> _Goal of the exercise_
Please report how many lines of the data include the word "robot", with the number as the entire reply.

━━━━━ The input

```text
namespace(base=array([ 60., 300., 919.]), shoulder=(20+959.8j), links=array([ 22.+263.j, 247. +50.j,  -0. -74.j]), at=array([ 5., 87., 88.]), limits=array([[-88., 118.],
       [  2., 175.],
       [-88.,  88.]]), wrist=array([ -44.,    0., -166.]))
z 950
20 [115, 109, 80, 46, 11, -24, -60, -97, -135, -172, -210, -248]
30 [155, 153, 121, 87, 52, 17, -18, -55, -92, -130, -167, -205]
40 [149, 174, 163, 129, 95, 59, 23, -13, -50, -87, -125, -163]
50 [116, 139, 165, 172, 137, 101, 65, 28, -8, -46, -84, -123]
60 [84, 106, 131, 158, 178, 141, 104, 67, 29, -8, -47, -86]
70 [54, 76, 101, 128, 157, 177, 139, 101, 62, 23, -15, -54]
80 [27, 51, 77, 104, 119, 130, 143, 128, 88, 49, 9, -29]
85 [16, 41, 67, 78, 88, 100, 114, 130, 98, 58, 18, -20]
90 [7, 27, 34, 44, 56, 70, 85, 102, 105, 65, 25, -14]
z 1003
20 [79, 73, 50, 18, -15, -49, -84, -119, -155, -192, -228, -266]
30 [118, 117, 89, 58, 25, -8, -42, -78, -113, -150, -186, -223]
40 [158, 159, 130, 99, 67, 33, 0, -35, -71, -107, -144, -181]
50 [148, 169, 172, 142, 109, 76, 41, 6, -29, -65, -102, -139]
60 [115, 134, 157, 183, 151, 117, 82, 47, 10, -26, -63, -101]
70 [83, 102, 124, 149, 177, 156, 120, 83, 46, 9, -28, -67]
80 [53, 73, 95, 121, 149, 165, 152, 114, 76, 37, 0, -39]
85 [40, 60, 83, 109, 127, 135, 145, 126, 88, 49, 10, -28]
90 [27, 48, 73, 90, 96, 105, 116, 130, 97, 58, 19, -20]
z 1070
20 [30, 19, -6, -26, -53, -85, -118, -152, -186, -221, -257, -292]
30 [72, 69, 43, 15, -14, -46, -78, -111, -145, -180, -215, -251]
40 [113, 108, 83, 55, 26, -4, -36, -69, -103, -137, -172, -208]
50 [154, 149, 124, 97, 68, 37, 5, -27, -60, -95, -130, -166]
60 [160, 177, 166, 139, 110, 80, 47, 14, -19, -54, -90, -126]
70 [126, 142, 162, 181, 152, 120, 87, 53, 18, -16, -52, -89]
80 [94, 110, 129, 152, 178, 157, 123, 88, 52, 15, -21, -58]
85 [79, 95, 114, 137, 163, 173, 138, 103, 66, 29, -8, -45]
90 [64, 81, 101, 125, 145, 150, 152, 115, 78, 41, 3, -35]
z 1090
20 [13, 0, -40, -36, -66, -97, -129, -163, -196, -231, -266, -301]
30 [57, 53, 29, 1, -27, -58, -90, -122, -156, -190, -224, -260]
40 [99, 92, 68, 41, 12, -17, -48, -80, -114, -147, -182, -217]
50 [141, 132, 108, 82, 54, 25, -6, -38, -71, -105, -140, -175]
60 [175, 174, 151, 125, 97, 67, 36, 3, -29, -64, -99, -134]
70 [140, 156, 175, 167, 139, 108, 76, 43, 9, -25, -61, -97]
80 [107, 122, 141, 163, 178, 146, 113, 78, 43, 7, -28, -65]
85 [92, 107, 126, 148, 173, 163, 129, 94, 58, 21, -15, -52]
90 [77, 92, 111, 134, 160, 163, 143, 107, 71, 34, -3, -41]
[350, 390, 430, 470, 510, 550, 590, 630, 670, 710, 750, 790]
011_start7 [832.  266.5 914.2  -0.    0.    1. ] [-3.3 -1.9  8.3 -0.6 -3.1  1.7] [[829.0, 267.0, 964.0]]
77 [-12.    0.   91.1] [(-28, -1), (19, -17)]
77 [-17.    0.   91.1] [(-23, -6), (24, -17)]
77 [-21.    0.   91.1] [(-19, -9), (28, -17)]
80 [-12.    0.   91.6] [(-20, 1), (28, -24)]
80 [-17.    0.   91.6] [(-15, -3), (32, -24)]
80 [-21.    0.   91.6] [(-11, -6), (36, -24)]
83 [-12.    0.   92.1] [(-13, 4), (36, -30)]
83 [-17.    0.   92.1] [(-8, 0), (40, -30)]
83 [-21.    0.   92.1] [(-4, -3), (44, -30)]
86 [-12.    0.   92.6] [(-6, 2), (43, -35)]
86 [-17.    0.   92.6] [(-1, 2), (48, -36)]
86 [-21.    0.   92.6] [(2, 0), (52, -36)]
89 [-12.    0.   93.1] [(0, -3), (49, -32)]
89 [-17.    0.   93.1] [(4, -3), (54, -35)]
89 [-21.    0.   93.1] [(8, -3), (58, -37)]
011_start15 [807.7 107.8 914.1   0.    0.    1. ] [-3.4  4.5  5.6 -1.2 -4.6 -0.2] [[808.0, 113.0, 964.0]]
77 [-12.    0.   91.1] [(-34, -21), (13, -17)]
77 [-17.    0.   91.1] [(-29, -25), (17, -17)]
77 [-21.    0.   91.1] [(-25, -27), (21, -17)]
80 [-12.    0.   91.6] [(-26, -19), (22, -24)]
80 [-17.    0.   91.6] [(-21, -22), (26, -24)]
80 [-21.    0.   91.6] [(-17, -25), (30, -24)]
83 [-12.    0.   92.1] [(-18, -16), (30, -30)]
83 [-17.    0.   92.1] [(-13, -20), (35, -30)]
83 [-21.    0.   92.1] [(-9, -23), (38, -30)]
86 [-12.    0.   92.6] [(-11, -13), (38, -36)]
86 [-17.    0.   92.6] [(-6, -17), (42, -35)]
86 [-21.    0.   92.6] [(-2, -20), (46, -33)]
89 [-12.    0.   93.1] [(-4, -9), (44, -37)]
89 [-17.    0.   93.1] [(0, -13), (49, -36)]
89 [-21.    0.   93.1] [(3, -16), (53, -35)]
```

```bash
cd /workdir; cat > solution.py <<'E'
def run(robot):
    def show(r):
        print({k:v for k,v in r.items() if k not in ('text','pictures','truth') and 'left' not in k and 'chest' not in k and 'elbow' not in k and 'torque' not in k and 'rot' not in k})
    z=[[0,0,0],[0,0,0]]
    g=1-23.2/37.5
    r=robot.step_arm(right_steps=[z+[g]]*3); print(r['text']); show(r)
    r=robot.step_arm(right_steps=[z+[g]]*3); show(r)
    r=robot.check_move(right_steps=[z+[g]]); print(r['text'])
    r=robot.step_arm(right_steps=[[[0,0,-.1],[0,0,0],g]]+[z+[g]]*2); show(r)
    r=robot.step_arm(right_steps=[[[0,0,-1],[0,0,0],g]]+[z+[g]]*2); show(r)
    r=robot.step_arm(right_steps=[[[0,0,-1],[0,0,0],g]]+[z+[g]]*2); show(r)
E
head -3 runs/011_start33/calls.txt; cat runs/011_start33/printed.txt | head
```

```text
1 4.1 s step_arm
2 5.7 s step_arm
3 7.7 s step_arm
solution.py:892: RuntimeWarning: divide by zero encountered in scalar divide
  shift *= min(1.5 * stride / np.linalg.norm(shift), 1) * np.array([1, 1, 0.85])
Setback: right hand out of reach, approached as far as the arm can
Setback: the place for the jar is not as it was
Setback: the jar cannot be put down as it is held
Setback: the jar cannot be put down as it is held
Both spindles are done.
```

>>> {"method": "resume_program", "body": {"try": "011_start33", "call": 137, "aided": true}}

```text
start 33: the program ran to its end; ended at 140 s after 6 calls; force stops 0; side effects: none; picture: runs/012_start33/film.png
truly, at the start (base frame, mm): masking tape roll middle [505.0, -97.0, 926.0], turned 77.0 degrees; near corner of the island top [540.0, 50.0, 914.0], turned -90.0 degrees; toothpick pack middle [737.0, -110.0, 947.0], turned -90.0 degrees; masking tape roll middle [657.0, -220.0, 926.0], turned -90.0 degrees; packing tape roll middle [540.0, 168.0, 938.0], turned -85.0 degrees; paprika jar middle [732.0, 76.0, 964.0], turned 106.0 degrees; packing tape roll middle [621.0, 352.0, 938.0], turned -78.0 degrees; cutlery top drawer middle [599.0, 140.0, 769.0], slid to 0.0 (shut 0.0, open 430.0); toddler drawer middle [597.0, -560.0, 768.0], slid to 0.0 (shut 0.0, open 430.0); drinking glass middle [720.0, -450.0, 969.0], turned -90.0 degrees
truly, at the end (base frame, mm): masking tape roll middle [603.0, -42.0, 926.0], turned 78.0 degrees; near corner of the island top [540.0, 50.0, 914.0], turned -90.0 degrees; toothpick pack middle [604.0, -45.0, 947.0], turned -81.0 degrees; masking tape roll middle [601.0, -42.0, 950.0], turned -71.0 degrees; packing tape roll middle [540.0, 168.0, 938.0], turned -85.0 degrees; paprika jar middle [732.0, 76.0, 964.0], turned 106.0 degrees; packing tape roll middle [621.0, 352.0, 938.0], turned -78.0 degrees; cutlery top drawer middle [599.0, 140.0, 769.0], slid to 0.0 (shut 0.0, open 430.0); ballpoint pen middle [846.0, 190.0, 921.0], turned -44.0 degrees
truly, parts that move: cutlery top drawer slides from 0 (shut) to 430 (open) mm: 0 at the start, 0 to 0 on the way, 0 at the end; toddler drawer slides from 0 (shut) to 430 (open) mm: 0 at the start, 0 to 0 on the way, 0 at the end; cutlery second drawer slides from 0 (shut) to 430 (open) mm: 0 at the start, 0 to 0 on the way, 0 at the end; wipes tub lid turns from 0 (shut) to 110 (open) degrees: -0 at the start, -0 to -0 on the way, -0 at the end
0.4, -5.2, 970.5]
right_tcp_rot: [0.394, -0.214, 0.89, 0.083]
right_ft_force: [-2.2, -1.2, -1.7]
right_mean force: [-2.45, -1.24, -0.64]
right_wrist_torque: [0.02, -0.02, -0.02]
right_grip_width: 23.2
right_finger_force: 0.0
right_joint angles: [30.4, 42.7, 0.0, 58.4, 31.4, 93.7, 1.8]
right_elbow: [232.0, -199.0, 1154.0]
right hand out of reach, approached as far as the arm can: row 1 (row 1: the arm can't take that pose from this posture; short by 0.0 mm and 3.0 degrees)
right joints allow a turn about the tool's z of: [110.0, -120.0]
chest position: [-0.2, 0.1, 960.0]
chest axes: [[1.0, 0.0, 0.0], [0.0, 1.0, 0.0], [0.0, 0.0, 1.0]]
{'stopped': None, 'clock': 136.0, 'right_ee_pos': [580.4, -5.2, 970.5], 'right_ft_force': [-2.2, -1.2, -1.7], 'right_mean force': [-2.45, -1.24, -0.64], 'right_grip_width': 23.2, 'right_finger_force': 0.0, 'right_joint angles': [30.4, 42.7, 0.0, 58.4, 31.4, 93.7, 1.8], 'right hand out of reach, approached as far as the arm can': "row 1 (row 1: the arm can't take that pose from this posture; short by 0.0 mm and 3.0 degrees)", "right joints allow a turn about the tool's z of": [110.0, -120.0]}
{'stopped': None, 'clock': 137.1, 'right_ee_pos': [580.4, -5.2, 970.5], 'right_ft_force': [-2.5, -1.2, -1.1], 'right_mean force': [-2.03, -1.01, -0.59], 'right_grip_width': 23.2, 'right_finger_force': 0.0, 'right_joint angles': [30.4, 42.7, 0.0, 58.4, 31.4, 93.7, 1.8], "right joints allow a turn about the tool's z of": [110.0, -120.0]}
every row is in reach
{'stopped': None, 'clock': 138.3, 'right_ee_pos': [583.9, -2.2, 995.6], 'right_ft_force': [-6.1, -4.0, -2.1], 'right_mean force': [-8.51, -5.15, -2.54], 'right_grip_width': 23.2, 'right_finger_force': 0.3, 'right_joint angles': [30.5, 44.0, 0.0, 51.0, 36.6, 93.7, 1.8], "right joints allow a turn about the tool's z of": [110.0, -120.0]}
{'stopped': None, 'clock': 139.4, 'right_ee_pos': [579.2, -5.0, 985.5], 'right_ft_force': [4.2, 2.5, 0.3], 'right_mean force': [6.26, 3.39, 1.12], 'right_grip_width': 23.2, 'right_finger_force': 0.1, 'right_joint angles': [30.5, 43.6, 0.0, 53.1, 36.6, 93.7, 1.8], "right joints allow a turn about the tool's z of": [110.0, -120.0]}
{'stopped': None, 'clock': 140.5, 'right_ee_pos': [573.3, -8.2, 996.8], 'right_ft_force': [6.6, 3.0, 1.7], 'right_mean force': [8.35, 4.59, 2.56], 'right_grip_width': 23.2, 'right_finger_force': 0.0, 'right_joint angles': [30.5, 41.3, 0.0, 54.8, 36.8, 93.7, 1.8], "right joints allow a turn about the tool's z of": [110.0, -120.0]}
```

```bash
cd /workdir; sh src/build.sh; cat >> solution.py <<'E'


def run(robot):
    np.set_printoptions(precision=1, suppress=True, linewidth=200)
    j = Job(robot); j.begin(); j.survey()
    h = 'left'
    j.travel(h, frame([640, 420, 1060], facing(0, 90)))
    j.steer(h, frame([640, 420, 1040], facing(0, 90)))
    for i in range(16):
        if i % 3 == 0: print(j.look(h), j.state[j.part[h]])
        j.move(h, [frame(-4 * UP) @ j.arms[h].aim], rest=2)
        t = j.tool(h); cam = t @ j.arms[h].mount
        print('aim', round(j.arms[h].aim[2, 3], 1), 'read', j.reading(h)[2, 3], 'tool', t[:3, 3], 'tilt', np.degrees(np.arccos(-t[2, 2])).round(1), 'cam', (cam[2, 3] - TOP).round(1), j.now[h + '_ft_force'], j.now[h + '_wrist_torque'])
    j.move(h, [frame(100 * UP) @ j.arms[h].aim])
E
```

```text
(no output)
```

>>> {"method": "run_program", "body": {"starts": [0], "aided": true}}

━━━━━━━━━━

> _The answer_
9